Memorandum: Plaintiff commenced this action seeking damages for injuries she allegedly sustained when her vehicle was struck by a vehicle owned by Dana N. McMahon (defendant) and operated by Alison L. Argy. Defendant appeals from an order that denied his motion for leave to amend his answer.

We agree with defendant that Supreme Court abused its discretion in denying his motion. "Generally, [l]eave to amend a pleading should be freely granted in the absence of prejudice to the nonmoving party where the amendment is not patently lacking in merit . . . , and the decision whether to grant leave to amend a [pleading] is committed to the sound discretion of the court" (Palaszynski v Mattice, 78 AD3d 1528, 1528 [4th Dept 2010] [internal quotation marks omitted]; see Edenwald Contr. Co. v City of New York, 60 NY2d 957, 959 [1983]). " 'Prejudice may be found where a party has incurred some change in position or hindrance in the preparation of its case which could have been avoided had the original pleading contained the proposed amendment' " (Burke, Albright, Harter & Rzepka LLP v Sills, 187 AD3d 1507, 1509 [4th Dept 2020], quoting Whalen v Kawasaki Motors Corp., U.S.A., 92 NY2d 288, 293 [1998]). The nonmoving party bears the burden of establishing prejudice (see Kimso Apts., LLC v Gandhi, 24 NY3d 403, 411 [2014]; Wojtalewski v Central Sq. Cent. Sch. Dist., 161 AD3d 1560, 1561 [4th Dept 2018]).

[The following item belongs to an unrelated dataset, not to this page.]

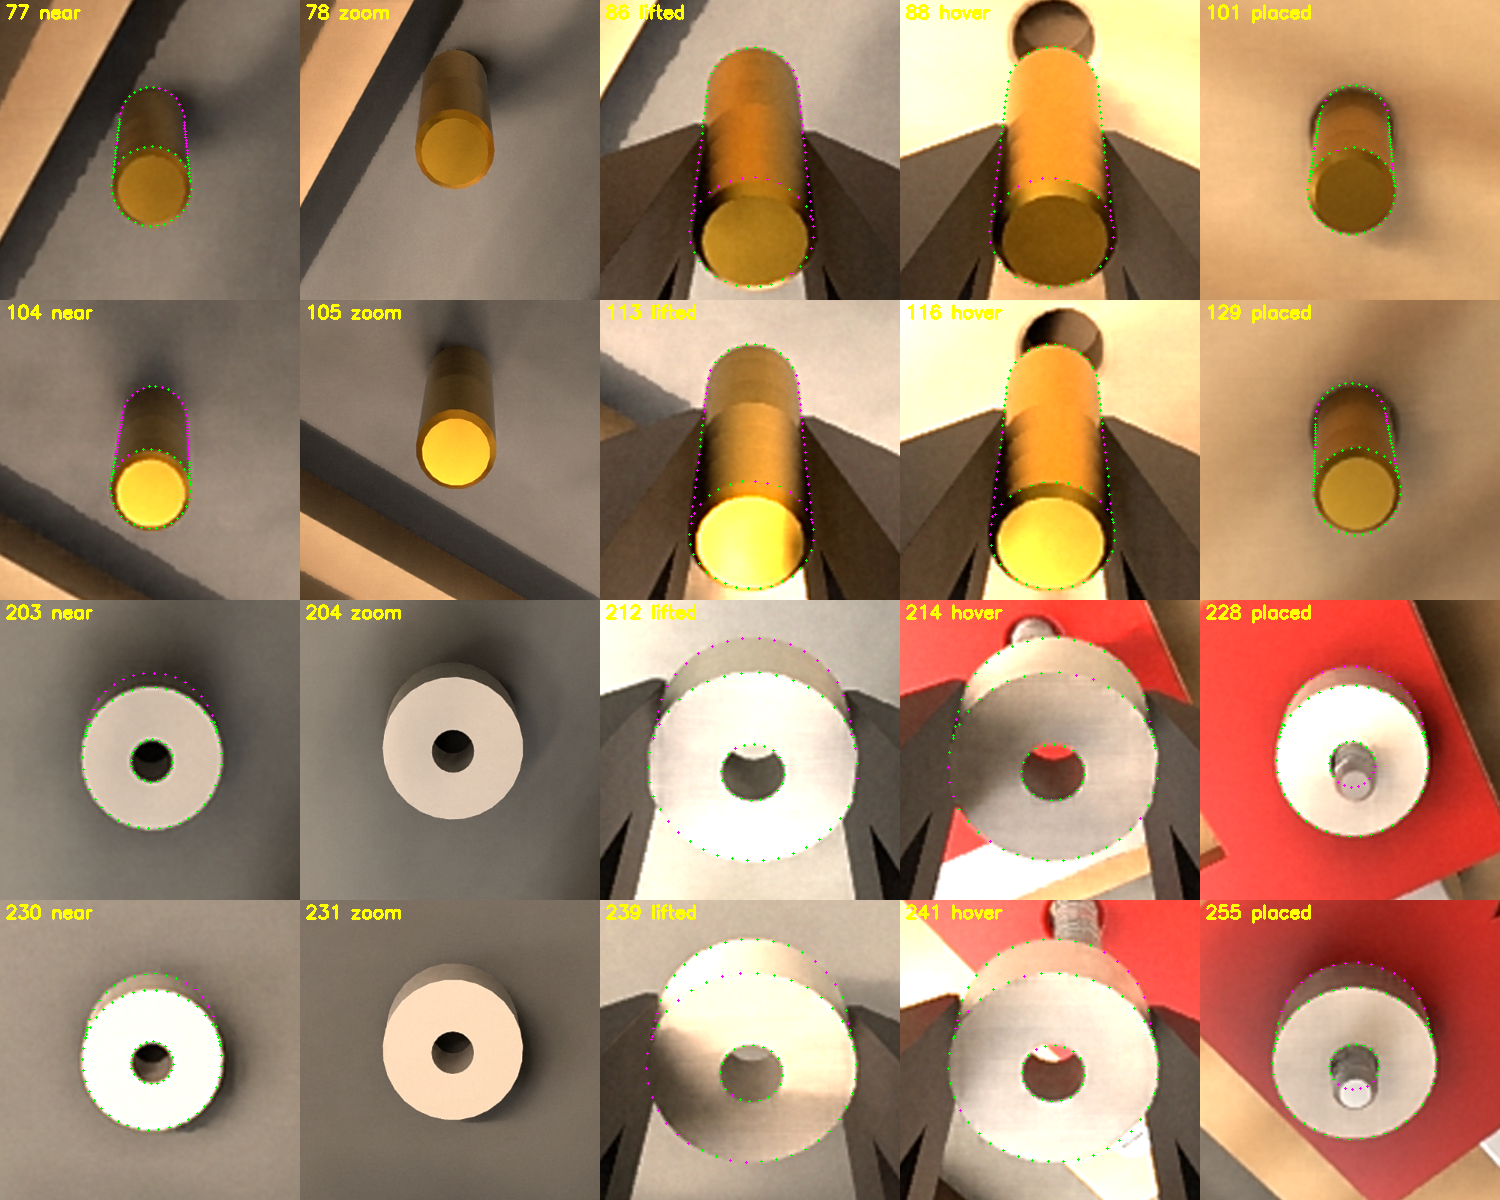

Here, plaintiff failed to identify any prejudice arising from the proposed amendment (see Greco v Grande, 160 AD3d 1345, 1346 [4th Dept 2018]; Williams v New York Cent. Mut. Fire Ins. Co. [appeal No. 2], 108 AD3d 1112, 1114 [4th Dept 2013]; Bryndle v Safety-Kleen Sys., Inc., 66 AD3d 1396, 1396 [4th Dept 2009]), and the evidence submitted by defendant in support of his motion established that the proposed amendment is not patently without merit (see Bryndle, 66 AD3d at 1396; see also Great Lakes Motor Corp. v Johnson, 156 AD3d 1369, 1371 [4th Dept 2017]; Holst v Liberatore, 105 AD3d 1374, 1374-1375 [4th Dept 2013]). Present—Whalen, P.J., Smith, Centra, NeMoyer and Winslow, JJ.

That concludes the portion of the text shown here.